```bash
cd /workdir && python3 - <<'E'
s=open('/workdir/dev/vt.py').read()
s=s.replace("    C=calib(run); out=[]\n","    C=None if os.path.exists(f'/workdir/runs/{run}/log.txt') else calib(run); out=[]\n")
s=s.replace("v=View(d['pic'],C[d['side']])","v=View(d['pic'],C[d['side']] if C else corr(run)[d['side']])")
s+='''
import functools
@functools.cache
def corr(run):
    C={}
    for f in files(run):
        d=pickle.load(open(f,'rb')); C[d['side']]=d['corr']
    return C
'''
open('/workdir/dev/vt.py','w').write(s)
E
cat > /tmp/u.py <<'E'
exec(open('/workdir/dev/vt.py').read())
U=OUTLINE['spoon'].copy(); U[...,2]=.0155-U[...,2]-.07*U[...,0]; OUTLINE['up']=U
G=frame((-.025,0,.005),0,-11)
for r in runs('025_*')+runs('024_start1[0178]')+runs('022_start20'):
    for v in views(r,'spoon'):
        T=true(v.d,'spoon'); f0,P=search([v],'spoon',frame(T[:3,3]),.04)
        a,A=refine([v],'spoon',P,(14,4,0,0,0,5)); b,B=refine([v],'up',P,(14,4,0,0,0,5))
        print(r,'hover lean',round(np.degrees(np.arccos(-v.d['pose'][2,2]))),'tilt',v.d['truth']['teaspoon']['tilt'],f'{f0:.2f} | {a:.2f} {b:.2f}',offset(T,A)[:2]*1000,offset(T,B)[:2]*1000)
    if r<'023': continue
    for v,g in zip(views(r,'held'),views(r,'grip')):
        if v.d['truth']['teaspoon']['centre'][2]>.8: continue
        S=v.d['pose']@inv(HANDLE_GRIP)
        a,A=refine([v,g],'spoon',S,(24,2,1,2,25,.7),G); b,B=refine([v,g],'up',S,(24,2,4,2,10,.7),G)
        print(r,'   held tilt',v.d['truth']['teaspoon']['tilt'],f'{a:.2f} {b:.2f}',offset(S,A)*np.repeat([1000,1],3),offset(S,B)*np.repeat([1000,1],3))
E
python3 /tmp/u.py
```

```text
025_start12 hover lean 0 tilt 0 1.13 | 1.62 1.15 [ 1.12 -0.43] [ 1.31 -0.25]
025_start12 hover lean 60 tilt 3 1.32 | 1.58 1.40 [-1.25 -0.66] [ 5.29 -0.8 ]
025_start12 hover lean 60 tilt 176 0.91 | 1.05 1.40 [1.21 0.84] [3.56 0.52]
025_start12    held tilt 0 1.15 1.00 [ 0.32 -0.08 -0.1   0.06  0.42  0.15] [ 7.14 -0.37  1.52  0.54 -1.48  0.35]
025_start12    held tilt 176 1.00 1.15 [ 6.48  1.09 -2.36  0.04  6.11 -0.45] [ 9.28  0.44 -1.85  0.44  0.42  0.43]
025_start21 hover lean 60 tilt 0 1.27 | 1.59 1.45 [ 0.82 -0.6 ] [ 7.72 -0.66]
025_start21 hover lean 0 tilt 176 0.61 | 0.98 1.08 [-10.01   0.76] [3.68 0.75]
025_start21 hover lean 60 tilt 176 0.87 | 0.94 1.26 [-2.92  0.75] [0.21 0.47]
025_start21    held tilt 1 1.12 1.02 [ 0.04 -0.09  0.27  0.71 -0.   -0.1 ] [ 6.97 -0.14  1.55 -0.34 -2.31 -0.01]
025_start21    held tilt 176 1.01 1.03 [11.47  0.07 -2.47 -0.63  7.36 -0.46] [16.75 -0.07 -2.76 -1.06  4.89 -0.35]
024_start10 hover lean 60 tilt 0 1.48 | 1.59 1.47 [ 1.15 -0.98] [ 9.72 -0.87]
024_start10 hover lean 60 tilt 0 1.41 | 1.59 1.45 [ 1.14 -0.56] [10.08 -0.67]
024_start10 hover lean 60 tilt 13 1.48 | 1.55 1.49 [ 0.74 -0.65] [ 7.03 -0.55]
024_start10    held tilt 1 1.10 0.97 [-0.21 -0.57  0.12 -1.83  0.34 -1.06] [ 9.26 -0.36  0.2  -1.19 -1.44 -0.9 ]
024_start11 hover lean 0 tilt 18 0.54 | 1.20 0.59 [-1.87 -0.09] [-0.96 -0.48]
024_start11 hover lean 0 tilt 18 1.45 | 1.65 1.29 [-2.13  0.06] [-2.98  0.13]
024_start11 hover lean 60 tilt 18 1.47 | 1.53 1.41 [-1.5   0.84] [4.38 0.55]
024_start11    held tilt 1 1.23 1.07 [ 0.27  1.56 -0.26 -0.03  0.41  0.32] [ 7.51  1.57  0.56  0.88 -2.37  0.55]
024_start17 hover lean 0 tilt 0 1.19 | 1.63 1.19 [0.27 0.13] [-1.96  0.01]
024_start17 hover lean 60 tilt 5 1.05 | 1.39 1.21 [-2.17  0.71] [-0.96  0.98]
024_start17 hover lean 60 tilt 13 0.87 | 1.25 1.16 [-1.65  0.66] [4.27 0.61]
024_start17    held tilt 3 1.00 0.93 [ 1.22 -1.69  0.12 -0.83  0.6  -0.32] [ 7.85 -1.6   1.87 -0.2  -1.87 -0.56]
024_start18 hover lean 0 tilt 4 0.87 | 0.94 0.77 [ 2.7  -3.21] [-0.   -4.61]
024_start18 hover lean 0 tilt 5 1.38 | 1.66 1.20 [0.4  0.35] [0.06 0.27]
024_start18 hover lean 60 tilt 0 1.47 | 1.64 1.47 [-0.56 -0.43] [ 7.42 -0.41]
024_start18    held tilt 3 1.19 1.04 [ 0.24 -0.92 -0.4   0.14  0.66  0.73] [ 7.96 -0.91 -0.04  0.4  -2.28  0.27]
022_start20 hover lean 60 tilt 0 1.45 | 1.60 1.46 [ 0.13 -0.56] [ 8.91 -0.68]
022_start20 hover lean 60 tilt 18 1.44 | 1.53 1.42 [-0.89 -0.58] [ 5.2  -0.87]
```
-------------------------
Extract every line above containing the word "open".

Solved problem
s=open('/workdir/dev/vt.py').read()
        d=pickle.load(open(f,'rb')); C[d['side']]=d['corr']
open('/workdir/dev/vt.py','w').write(s)
exec(open('/workdir/dev/vt.py').read())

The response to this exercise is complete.